Tomorrow is my chemo day and my second infusion of Kadcyla/TDM-1. Tomorrow also marks six years since I've been going in. It is my treatment anniversary.
December 2nd, 2009 was my first-ever chemotherapy infusion. I remember sitting in the treatment room for the first time, nervous about the chemo I was being given and wondering how my body would react, and feeling like it was all so strange.
I got used to going in over time, it even felt familiar, like a second home. Yet of course, I looked forward to the end of therapy. As I finished my original treatment, the nurses gave me a certificate and they all congratulated me. I took a deep, happy breathe and walked out, thinking I would never have to go back and my butt would never touch a barcalounger again. I was grateful to be done. And just three months later, mets were suspected, confirmed in May - and I went right back to the infusion room and that ugly chair.
What "seemed" endless at the beginning turned out to actually be endless.
I have learned how to live with an incurable illness: with the fear, the pain, being sick, losing parts of my life bit by bit. I've learned that all that really matters is the people in your life, and I have learned that most people are incredibly kind.
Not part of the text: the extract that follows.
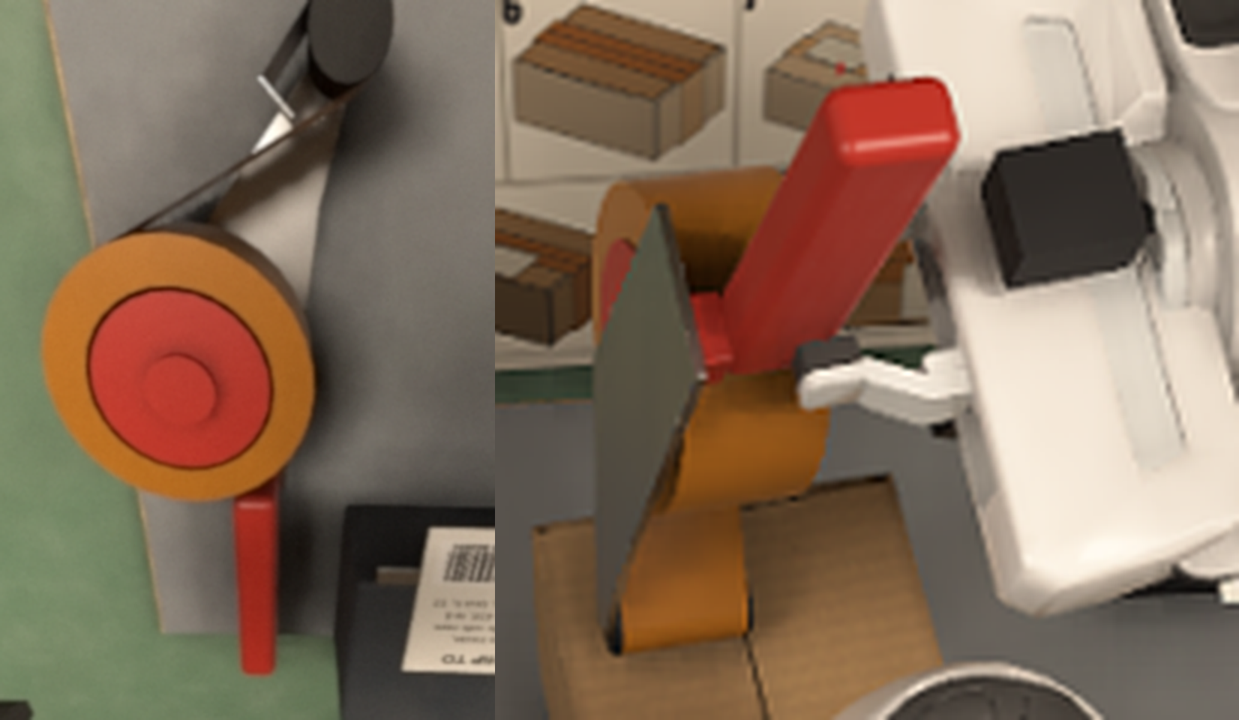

Still, there are many who cannot see past themselves. They are too needy to help you or hear you. Some ignore you and disappear. Some brush off what you say. Some tell you what to do or what not to do as if it is some sort of talisman that will protect them from your fate. Many will not extend the type of kindness to you that you need or ask for; and they are unable to understand the hard place you are in, they can only see themselves. They can't understand the difficulty in learning to face your own death - your obliteration - or understand that you are living with real suffering beyond what they may know. What feels like a lack of caring and dismissal hurts more than it would if you were healthy and not experiencing your impending death, because you know there is no time for change or understanding. It feels hopeless, and so rather than try to explain or continue on, we must let go for our own mental health. One wants to imagine that somebody will wake up and understand, but the reality is that they will not - even after you have died. Their own viewpoint is the only one they can see. Many people go through life that way, with blinders on, not only unable to see you, but unable to see anybody.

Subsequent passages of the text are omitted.